Students Express Disappointment with the Biden Administration Immigration Policy

The GW Chapter of Lambda Pi Chi Sorority hosted a discussion on the migrant crisis at the U.S.-Mexico border as part of the university’s Latinx Heritage Celebration.

October 2, 2021

Members of Border panel discussion.

From left: Leslie Sanchez, Darcy Gallego, Gabriella Marroquín, Veronica Castillejo and Tiffanie Arias. (Brenda Wilson/GW Today)

By B.L. Wilson

As part of the 2021 Latinx Heritage Celebration, George Washington University’s Theta Chapter of Latinas Promoviendo Comunidad/ Lambda Pi Chi Sorority, Inc. hosted “Real Conversations: The Humanitarian Crisis at the Border” to raise awareness about the treatment of people seeking asylum on the southern border of the United States.

“Shocked, surprised and upset” was the reaction of one of the scores of students who packed into a room at the GW Multicultural Student Services Center last week to discuss the situation at the U.S. border with Mexico.

“It just hurts,” said another student. “It really hurts.”

Veronica Castillejo, Theta chapter president and a GW senior, said there was “the expectation that migrant and immigrant policies would change under President Joe Biden, that things would get better. However, they are still facing many challenges.”

“There are different kinds of people of all ages and from all countries that come to plea for asylum, find a new life,” she said, flashing a slide of a widely circulated image of a Haitian father holding his child and unaccompanied child migrants behind a wire fence.  “Many of them face similar obstacles or vastly difficult and different realities once they actually get here.

“We need to think about how rights are being violated at the border… the inadequate supplies, continued concerns about the lack of drinkable water and hygiene and overcrowded detention centers,” she said.

According to the advocacy group, Detention Watch, Ms. Castillejo said, there are 25,000 migrants in U.S. Immigration and Customs Enforcement custody, which is a 70% increase since the start of the Biden administration.

In keeping with assurances to the students that they should feel comfortable expressing themselves at the event without concern for academic or professional repercussions, GW Today is not naming some speakers in this story.

Several students said they found an increasing climate of hostility toward migrants, from President Donald Trump’s rhetoric associating them with crime to the Muslim ban, to Vice President Kamala Harris telling “folks in this region who are thinking about making that dangerous trek to the United States-Mexico border, do not come.”

One student said that people don’t seem to understand that entering the United States legally or illegally is not easy.

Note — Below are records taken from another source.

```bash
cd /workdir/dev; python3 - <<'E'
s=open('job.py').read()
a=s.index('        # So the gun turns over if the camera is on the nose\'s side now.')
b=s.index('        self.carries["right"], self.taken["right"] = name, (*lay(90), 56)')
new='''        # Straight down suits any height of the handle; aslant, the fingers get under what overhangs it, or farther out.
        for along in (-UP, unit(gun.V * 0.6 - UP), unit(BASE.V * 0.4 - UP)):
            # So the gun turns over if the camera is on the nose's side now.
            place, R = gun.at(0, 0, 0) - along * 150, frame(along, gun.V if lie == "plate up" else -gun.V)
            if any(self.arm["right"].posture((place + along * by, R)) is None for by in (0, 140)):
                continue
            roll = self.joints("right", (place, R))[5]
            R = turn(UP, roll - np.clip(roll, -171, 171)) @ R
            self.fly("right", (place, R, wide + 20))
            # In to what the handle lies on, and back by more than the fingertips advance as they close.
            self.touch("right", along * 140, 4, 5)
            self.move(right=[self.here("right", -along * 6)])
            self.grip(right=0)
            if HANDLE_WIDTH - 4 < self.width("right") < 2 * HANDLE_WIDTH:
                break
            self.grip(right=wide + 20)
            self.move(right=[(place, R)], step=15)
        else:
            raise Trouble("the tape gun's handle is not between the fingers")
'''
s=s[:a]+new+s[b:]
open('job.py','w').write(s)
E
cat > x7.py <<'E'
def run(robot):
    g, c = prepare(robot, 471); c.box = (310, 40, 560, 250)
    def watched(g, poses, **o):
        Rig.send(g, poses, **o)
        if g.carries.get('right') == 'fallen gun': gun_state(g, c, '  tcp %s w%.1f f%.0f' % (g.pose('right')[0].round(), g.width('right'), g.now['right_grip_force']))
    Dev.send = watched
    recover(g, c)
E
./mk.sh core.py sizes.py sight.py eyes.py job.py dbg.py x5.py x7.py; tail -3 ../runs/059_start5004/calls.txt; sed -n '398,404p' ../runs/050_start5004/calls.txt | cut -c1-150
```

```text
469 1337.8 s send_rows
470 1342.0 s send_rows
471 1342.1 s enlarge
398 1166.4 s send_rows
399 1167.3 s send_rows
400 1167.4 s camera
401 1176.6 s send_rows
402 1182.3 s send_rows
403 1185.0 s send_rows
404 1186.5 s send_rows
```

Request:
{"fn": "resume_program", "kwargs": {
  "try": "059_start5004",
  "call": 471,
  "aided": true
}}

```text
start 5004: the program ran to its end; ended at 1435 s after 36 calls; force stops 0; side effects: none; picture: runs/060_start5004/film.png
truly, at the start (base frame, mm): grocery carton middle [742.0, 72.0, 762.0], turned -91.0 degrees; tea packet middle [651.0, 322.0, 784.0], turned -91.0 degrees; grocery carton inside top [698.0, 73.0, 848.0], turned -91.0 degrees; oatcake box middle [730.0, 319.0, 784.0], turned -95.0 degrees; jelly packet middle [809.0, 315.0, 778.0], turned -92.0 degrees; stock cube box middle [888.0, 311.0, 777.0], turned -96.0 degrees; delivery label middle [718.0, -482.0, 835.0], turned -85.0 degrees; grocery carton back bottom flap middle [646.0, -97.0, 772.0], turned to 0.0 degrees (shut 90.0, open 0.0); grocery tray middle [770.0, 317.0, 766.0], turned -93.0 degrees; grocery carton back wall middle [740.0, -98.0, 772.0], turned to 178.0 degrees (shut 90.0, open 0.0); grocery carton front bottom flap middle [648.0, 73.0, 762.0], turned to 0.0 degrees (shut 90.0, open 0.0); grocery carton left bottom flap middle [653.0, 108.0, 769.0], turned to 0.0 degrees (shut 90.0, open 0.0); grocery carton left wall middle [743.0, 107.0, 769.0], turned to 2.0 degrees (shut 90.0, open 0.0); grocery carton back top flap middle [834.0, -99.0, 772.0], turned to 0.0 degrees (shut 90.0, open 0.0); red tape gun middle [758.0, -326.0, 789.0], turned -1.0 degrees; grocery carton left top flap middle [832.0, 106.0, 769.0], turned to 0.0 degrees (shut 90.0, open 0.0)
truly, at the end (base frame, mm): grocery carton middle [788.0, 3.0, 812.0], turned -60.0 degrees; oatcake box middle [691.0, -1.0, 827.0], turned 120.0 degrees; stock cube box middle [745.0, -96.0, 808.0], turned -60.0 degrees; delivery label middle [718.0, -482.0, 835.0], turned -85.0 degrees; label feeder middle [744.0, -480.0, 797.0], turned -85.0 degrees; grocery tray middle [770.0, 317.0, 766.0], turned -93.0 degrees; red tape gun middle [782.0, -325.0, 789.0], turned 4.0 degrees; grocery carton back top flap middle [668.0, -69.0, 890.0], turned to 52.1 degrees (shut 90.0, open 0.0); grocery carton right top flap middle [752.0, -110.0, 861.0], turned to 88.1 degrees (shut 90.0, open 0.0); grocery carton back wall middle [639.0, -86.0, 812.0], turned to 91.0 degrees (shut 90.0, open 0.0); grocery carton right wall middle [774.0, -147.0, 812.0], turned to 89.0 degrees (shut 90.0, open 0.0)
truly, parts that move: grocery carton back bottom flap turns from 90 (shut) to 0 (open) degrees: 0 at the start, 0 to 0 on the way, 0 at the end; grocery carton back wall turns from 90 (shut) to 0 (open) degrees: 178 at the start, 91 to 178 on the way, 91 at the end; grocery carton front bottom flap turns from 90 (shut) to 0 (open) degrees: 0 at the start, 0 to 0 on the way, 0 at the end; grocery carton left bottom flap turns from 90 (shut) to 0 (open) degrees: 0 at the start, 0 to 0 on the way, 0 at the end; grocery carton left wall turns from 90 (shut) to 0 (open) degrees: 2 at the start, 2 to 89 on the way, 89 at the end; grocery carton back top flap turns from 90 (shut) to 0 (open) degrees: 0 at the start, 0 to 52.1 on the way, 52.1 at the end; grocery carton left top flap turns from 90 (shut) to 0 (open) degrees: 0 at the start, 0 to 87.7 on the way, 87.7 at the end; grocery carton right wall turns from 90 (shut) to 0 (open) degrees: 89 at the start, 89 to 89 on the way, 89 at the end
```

“You don’t know what it is like for extended days walking in [a migrant’s] shoes,” she said. “Coming here legally is ideal… but it takes an eternity. It takes so freaking long. Escaping your home country for incredibly difficult reasons like persecution and violence, you can’t wait around for whatever it may be.”

Taking turns leading the discussion, Gabriella Marroquín, Theta’s finance director and a GW senior, said that there are certain fallacies about illegal migration because of the focus on the southern border of the United States.

“People come from all countries, including Western Europe, Eastern Europe, literally every continent but people focus on brown and Black bodies that are coming from the south in order to create some sort of fear and othering…,” she said, “because you don’t see them as a person with real lives and families, a real story.”

One young man said that his father is a construction worker who is willing to work in all kinds of weather and go without sleep to provide housing for his family. When people speak about migrants taking other peoples’ jobs, “It hurts. It hits home literally.”

In a discussion focused on recent images of Haitians being “rounded up by Border Patrol agents on horseback with lassos” led by Tiffanie Arias, Theta vice president and a GW junior, said those images were “so shocking because people had turned a blind eye to what was going on at the border but the images of people running away and the expression on their faces forced people to look.”

“We don’t need graphic images to know this is a tough experience,” said one student. “It is really traumatizing. My own thoughts were if [these were] white migrants, this wouldn’t really be happening. We’ve seen it with Central Americans and South Americans. It’s a shame.”